Australian triathlete Melissa Hauschildt exudes a quiet, determined confidence. Staying true to the “Aussie battler” mentality – an Australian colloquialism referring to ordinary people who tough out adversity to see through their commitments – she has persevered a series of mishaps and setbacks that have dashed her hopes at the Ironman World Championship at Kona, Hawaii over the last couple of years.
In 2017, Hauschildt underwent an operation – turned horror show – on one of her iliac arteries. The surgeon accidentally snipped a major artery and blood spurted everywhere. She lost a lot of blood, and had post-surgery complications that weakened her and caused her to struggle at that year’s Kona. In 2016 she had an injury that needed surgery. She had a broken rib in 2015, and a torn pectoral in 2014.
“The biggest race for Ironman is Kona and that’s the one I haven’t ticked off yet,” she says.
Endofibrosis struck again and forced Mel to pull out of Kona.

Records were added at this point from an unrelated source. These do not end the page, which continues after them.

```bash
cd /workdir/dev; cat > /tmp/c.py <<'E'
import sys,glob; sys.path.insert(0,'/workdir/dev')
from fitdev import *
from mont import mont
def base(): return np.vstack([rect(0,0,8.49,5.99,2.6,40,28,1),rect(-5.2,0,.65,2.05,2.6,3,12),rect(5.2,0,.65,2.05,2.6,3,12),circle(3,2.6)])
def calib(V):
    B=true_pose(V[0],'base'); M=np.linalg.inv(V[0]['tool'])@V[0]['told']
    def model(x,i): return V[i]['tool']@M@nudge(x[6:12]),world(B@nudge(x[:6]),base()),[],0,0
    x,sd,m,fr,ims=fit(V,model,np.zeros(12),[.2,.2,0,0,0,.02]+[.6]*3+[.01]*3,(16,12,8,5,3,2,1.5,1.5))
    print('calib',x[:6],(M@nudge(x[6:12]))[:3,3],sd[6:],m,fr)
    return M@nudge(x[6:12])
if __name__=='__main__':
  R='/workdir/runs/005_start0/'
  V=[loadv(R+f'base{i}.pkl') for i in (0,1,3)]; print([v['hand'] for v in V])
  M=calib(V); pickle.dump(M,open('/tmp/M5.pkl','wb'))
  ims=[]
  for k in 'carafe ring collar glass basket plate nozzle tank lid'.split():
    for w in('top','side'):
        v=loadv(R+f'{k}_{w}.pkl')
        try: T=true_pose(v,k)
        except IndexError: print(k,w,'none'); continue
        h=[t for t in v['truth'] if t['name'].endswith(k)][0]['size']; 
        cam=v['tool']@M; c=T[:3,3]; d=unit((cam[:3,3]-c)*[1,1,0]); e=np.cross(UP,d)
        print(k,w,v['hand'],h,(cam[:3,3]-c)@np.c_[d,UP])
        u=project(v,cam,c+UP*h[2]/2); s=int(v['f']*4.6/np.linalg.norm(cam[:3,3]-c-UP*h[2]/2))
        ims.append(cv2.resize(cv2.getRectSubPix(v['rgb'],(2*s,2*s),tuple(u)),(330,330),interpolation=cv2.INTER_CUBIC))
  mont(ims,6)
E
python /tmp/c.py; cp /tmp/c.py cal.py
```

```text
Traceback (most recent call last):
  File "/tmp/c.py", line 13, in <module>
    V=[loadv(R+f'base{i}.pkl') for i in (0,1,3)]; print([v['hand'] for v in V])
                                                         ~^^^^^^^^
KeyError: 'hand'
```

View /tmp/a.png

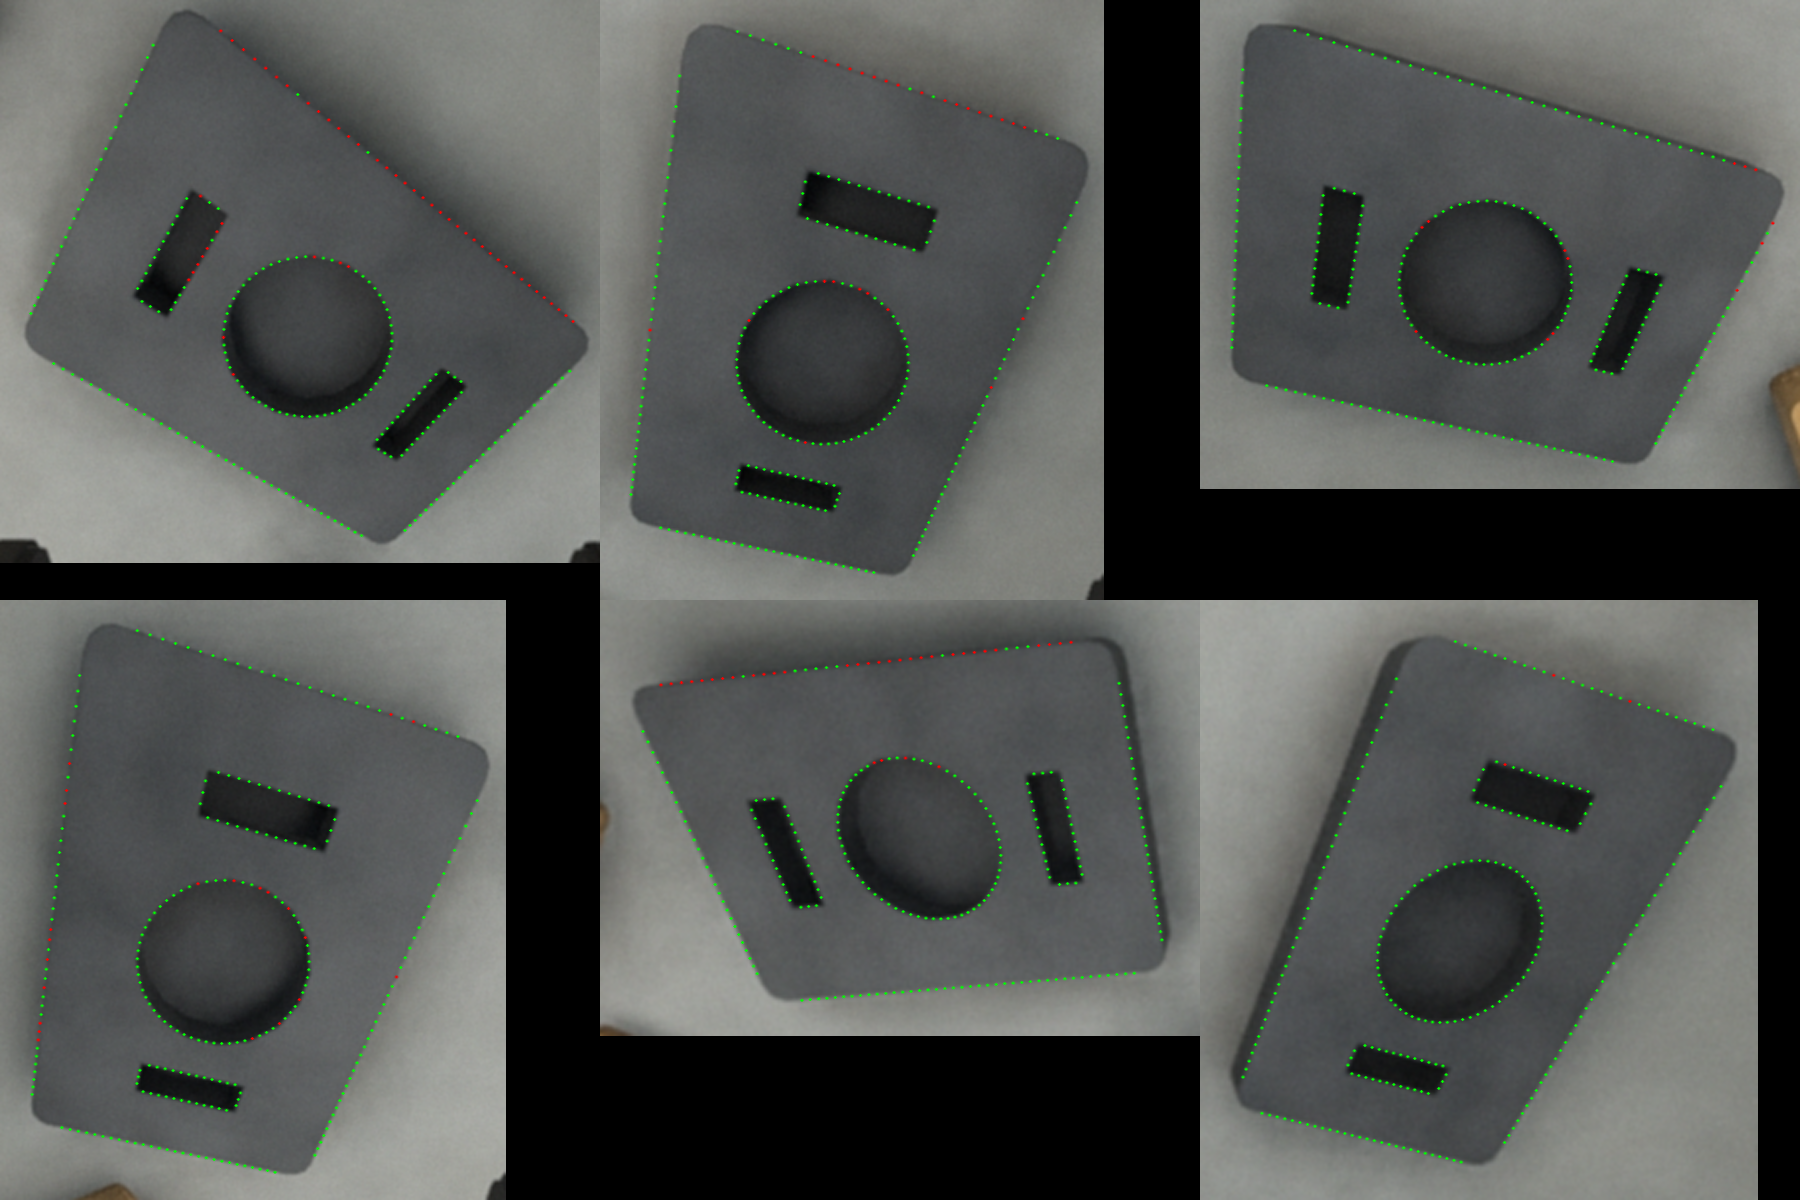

She hoped this year at Kona would be different. After that dramatic surgery only one year ago, recovery, and a plenty of patience, she has been having one of the best years of her triathlon career, setting the world record (8:31:04) at the Ironman North American Championships, Texas in April. Just as she thought she would be able to give her absolute best at Kona this year, the same physical condition as last year – endofibrosis – struck again.
“Two months ago I raced in the Ironman 70.3 Philippines in Cebu and my right leg shut down on the bike and I was forced to walk/jog/drag my leg across the line for third place,” Hauschildt says. “I got home and tried to get back into training but my leg would not cooperate. I had many tests done at home in Noosa and was told it was not endofibrosis so I continued on as best I could. But it got to the point that I could not even kick in the pool without my leg shutting down. I went back to my surgeon in Melbourne and unfortunately it is iliac artery endofibrosis and I need surgery.”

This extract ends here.